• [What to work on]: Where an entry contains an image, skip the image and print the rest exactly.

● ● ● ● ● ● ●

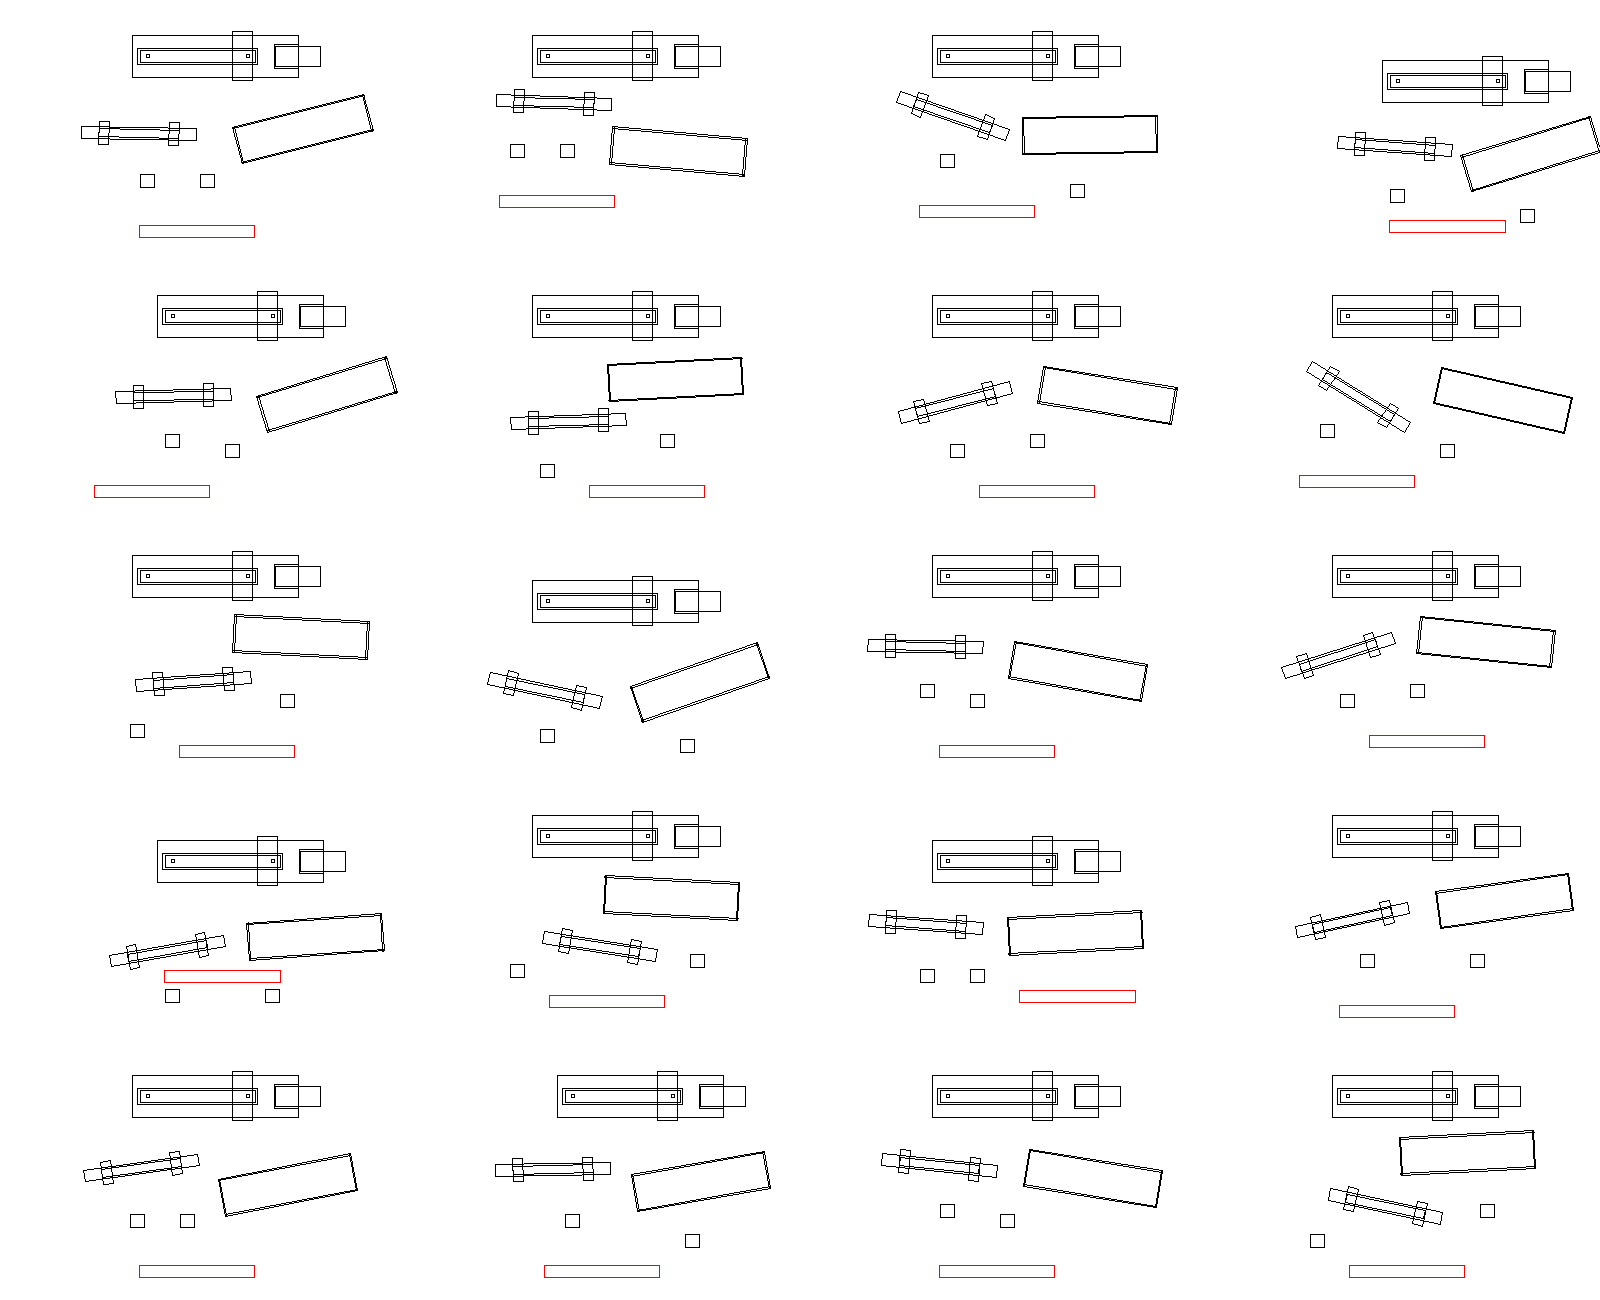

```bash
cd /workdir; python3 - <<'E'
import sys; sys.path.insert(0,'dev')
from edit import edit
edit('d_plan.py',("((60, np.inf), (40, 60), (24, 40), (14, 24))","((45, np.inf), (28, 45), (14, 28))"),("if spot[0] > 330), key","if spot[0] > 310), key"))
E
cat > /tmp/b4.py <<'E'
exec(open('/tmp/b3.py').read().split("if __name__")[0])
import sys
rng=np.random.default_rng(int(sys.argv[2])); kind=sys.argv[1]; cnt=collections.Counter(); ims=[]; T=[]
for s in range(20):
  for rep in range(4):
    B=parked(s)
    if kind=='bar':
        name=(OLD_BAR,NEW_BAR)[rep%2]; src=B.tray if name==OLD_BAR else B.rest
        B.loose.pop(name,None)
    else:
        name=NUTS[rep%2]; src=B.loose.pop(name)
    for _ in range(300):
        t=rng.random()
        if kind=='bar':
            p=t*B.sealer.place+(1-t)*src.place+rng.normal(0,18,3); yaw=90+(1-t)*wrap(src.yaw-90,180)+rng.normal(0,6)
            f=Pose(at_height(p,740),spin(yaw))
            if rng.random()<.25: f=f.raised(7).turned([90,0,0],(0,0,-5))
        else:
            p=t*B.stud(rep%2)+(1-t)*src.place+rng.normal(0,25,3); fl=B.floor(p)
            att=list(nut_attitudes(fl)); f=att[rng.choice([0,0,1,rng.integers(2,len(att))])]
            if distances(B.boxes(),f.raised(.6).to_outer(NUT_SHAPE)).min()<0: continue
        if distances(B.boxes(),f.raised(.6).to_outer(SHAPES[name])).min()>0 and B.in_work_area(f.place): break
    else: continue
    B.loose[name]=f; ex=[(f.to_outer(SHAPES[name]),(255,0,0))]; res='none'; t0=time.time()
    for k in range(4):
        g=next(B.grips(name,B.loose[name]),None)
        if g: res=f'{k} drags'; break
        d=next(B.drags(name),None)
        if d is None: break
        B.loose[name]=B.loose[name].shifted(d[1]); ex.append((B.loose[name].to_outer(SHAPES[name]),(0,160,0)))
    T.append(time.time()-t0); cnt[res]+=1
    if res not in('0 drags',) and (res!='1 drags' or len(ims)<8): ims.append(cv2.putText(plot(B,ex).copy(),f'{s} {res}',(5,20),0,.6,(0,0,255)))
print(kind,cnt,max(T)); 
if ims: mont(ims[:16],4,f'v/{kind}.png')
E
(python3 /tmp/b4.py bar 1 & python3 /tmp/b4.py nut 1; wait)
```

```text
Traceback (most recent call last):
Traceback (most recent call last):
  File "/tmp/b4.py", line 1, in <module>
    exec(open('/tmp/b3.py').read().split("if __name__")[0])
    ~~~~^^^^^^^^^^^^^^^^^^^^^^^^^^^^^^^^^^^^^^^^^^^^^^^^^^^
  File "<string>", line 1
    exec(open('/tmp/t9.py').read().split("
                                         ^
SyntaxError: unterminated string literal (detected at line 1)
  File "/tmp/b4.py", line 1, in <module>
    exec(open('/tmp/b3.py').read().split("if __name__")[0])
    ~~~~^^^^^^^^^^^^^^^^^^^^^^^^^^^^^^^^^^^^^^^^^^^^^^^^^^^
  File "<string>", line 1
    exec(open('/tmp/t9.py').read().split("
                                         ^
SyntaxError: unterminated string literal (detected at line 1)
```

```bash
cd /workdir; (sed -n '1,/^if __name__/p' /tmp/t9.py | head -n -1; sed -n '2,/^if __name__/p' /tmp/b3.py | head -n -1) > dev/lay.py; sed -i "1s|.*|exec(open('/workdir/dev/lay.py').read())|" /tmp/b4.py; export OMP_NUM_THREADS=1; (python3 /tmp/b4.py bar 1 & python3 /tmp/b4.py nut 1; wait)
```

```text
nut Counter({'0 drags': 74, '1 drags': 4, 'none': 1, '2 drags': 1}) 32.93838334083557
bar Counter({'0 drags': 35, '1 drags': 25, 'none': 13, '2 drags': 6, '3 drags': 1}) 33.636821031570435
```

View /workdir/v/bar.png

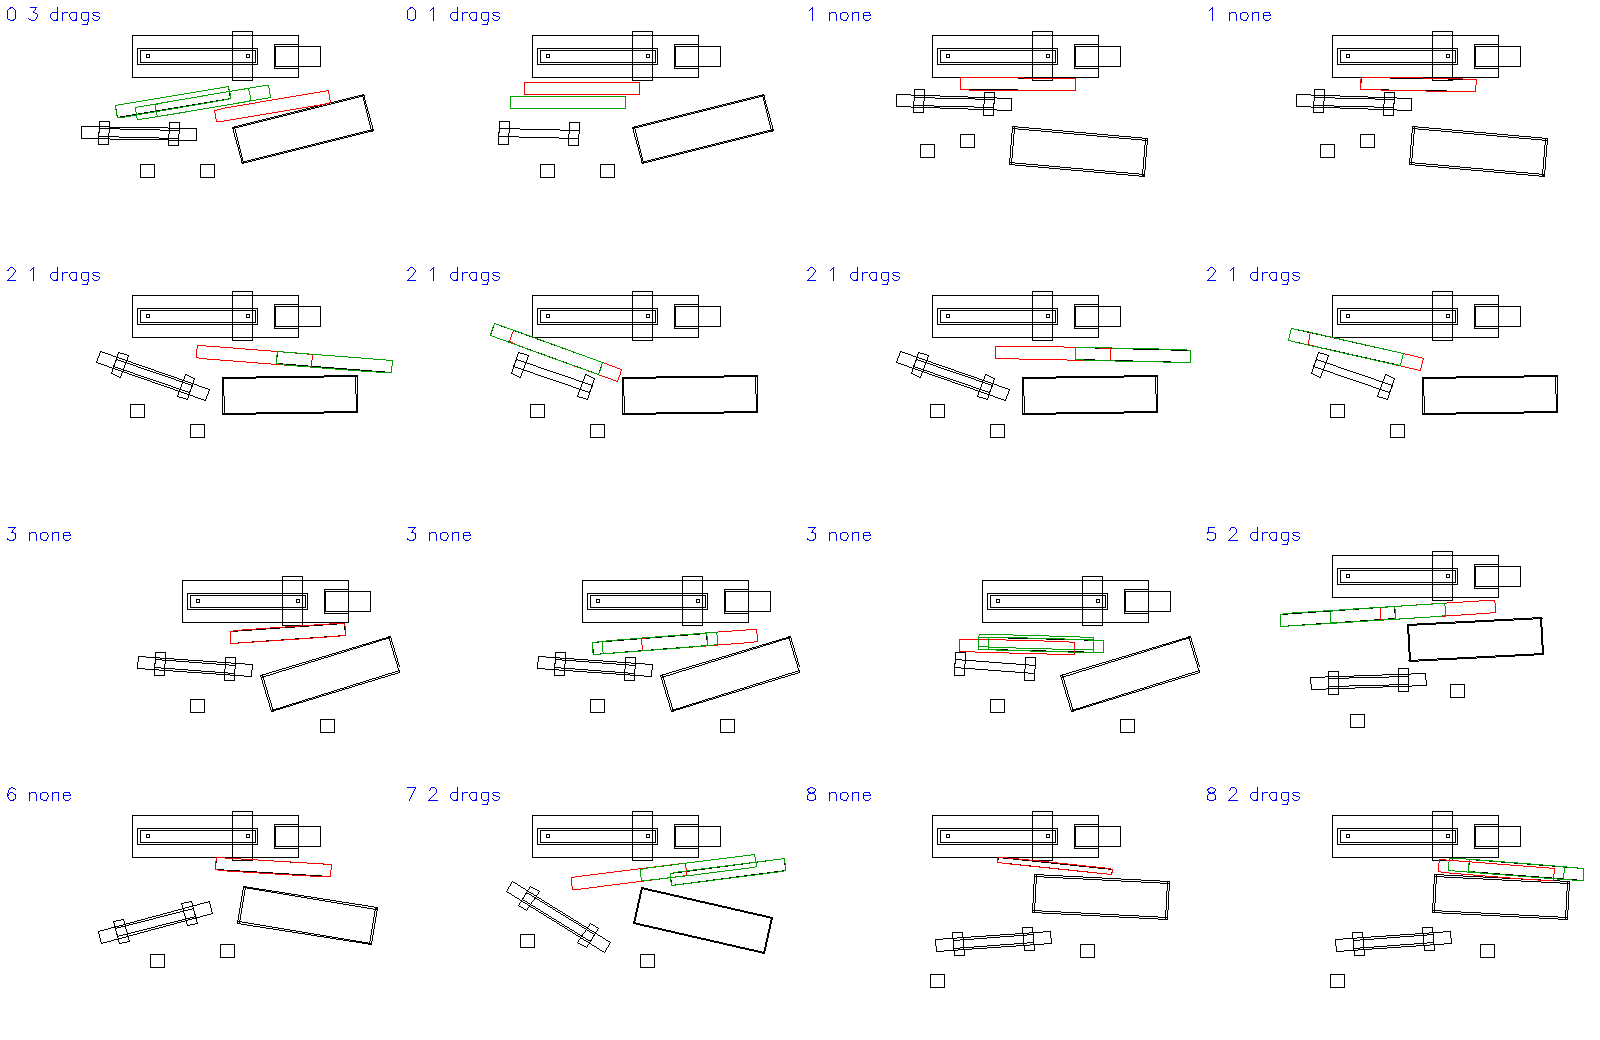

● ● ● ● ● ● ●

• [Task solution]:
```bash
cd /workdir; python3 - <<'E'
import sys; sys.path.insert(0,'dev')
from edit import edit
edit('d_plan.py',("((60, np.inf), (40, 60), (24, 40), (14, 24))","((45, np.inf), (28, 45), (14, 28))"),("if spot[0] > 330), key","if spot[0] > 310), key"))
E
cat > /tmp/b4.py <<'E'
exec(open('/tmp/b3.py').read().split("if __name__")[0])
import sys
rng=np.random.default_rng(int(sys.argv[2])); kind=sys.argv[1]; cnt=collections.Counter(); ims=[]; T=[]
for s in range(20):
  for rep in range(4):
    B=parked(s)
    if kind=='bar':
        name=(OLD_BAR,NEW_BAR)[rep%2]; src=B.tray if name==OLD_BAR else B.rest
        B.loose.pop(name,None)
    else:
        name=NUTS[rep%2]; src=B.loose.pop(name)
    for _ in range(300):
        t=rng.random()
        if kind=='bar':
            p=t*B.sealer.place+(1-t)*src.place+rng.normal(0,18,3); yaw=90+(1-t)*wrap(src.yaw-90,180)+rng.normal(0,6)
            f=Pose(at_height(p,740),spin(yaw))
            if rng.random()<.25: f=f.raised(7).turned([90,0,0],(0,0,-5))
        else:
            p=t*B.stud(rep%2)+(1-t)*src.place+rng.normal(0,25,3); fl=B.floor(p)
            att=list(nut_attitudes(fl)); f=att[rng.choice([0,0,1,rng.integers(2,len(att))])]
            if distances(B.boxes(),f.raised(.6).to_outer(NUT_SHAPE)).min()<0: continue
        if distances(B.boxes(),f.raised(.6).to_outer(SHAPES[name])).min()>0 and B.in_work_area(f.place): break
    else: continue
    B.loose[name]=f; ex=[(f.to_outer(SHAPES[name]),(255,0,0))]; res='none'; t0=time.time()
    for k in range(4):
        g=next(B.grips(name,B.loose[name]),None)
        if g: res=f'{k} drags'; break
        d=next(B.drags(name),None)
        if d is None: break
        B.loose[name]=B.loose[name].shifted(d[1]); ex.append((B.loose[name].to_outer(SHAPES[name]),(0,160,0)))
    T.append(time.time()-t0); cnt[res]+=1
    if res not in('0 drags',) and (res!='1 drags' or len(ims)<8): ims.append(cv2.putText(plot(B,ex).copy(),f'{s} {res}',(5,20),0,.6,(0,0,255)))
print(kind,cnt,max(T)); 
if ims: mont(ims[:16],4,f'v/{kind}.png')
E
(python3 /tmp/b4.py bar 1 & python3 /tmp/b4.py nut 1; wait)
```

```text
Traceback (most recent call last):
Traceback (most recent call last):
  File "/tmp/b4.py", line 1, in <module>
    exec(open('/tmp/b3.py').read().split("if __name__")[0])
    ~~~~^^^^^^^^^^^^^^^^^^^^^^^^^^^^^^^^^^^^^^^^^^^^^^^^^^^
  File "<string>", line 1
    exec(open('/tmp/t9.py').read().split("
                                         ^
SyntaxError: unterminated string literal (detected at line 1)
  File "/tmp/b4.py", line 1, in <module>
    exec(open('/tmp/b3.py').read().split("if __name__")[0])
    ~~~~^^^^^^^^^^^^^^^^^^^^^^^^^^^^^^^^^^^^^^^^^^^^^^^^^^^
  File "<string>", line 1
    exec(open('/tmp/t9.py').read().split("
                                         ^
SyntaxError: unterminated string literal (detected at line 1)
```

```bash
cd /workdir; (sed -n '1,/^if __name__/p' /tmp/t9.py | head -n -1; sed -n '2,/^if __name__/p' /tmp/b3.py | head -n -1) > dev/lay.py; sed -i "1s|.*|exec(open('/workdir/dev/lay.py').read())|" /tmp/b4.py; export OMP_NUM_THREADS=1; (python3 /tmp/b4.py bar 1 & python3 /tmp/b4.py nut 1; wait)
```

```text
nut Counter({'0 drags': 74, '1 drags': 4, 'none': 1, '2 drags': 1}) 32.93838334083557
bar Counter({'0 drags': 35, '1 drags': 25, 'none': 13, '2 drags': 6, '3 drags': 1}) 33.636821031570435
```

View /workdir/v/bar.png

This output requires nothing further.